To this day religion and science both play major roles in shaping the world we live in. without science there wouldn’t be the objects we need to survive and without religion no one would have a belief. In today’s society, gothic literature has been replaced by horror stories, suspense novels and many other contemporary ways that emphasize shock, sensation and mystery. Gothic literature fostered a growing interest in the true medievalism way of writing. Numerous writers saw the medieval life as an offer to ideal nobility and harmony. Gothic literature consists of many elements to set the reader in a scene. Stevenson’s hope with this novel and like any other gothic writers was to warn people about the terror there is throughout the world. Throughout the years gothic literature has been a significant source of inspiration to other authors and film directors, it is only continuing to grow as a source of inspiration and is appropriated by popular culture in many new ways. This may include the growing popularity of graphic horror novels as well as people dressing up on occasions such as Halloween to just scare people. “The notion of haunted or ghoulish clowns has exploded lately in popular culture and become a mainstay of social media”, Franz J. Potter, professor in gothic studies, but it all has its links in gothic literature, also mentioning: ‘We’ve taken the genre a step further, adapting the tried and true themes from gothic literature and applying them to new settings and situations.
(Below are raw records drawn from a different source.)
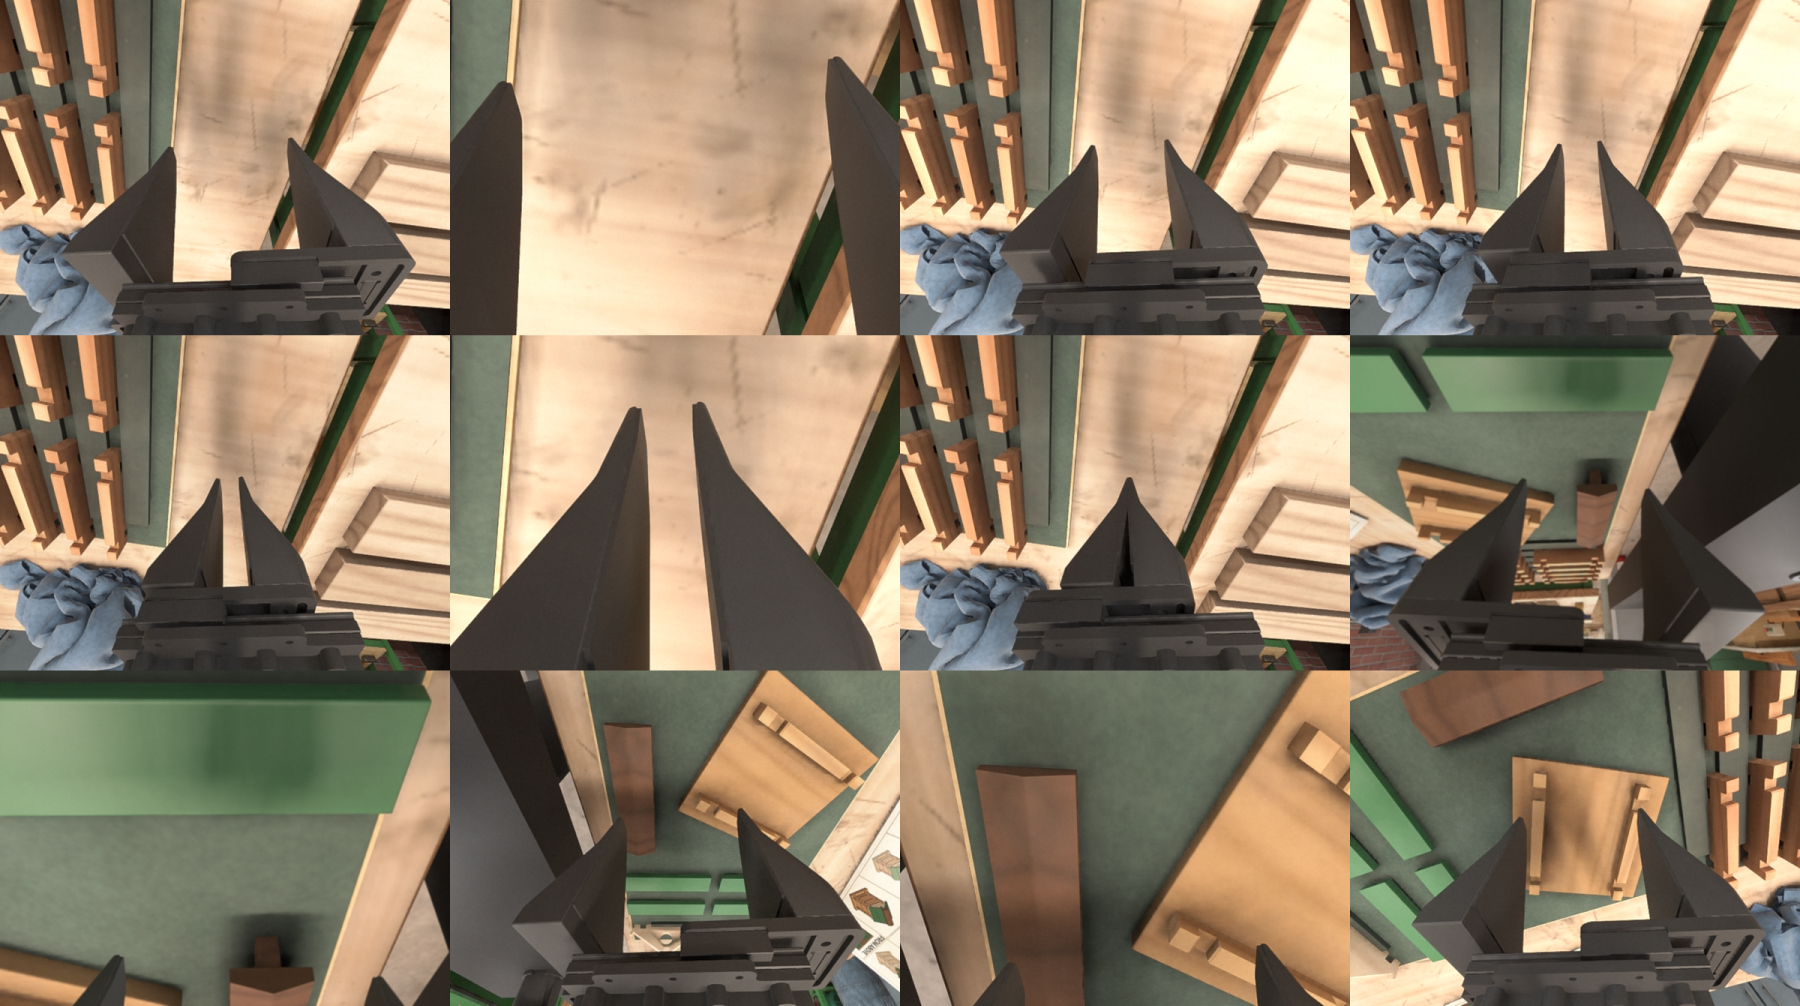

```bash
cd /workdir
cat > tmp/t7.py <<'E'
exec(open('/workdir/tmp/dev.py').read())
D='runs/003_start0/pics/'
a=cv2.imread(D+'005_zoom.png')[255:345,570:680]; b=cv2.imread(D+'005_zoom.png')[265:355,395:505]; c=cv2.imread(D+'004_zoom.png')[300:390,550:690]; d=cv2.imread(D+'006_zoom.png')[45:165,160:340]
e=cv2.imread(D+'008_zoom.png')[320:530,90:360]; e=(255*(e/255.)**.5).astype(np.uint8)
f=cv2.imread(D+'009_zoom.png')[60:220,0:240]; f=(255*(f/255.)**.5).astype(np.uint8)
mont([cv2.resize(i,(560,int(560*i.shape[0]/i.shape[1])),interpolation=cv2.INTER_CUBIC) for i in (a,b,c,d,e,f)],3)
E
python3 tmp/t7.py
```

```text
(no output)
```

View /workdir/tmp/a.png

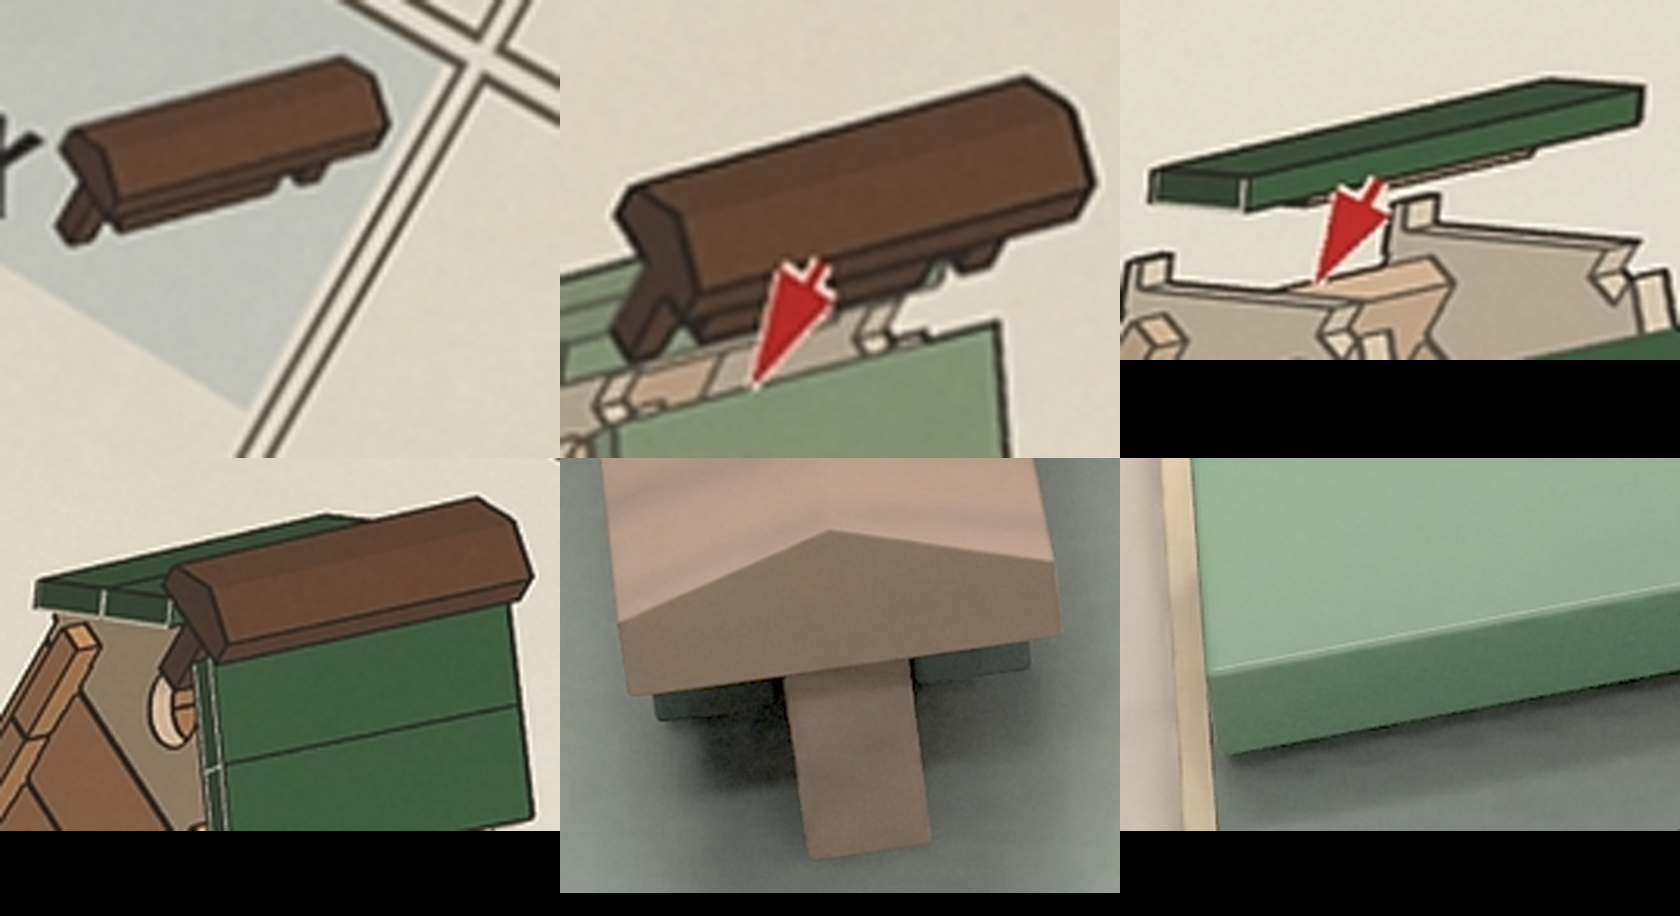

Creepy clowns are another example of our fascination with things that stalk us from the shadows that is both terrify and thrilling. Ultimately they remind us that monsters could be real, and are still among us” (National University, 2019). At one point gothic literature was one of the most popular genres of text, stories were full of vampires, ghosts, haunted houses an these days modern horror in film and fiction represent some of the biggest box office hits. Many authors, film producers and even song writers for example country band ‘Zac Brown Band’ produced and album called Jekyll and Hyde in the attempt to show something different to the audience.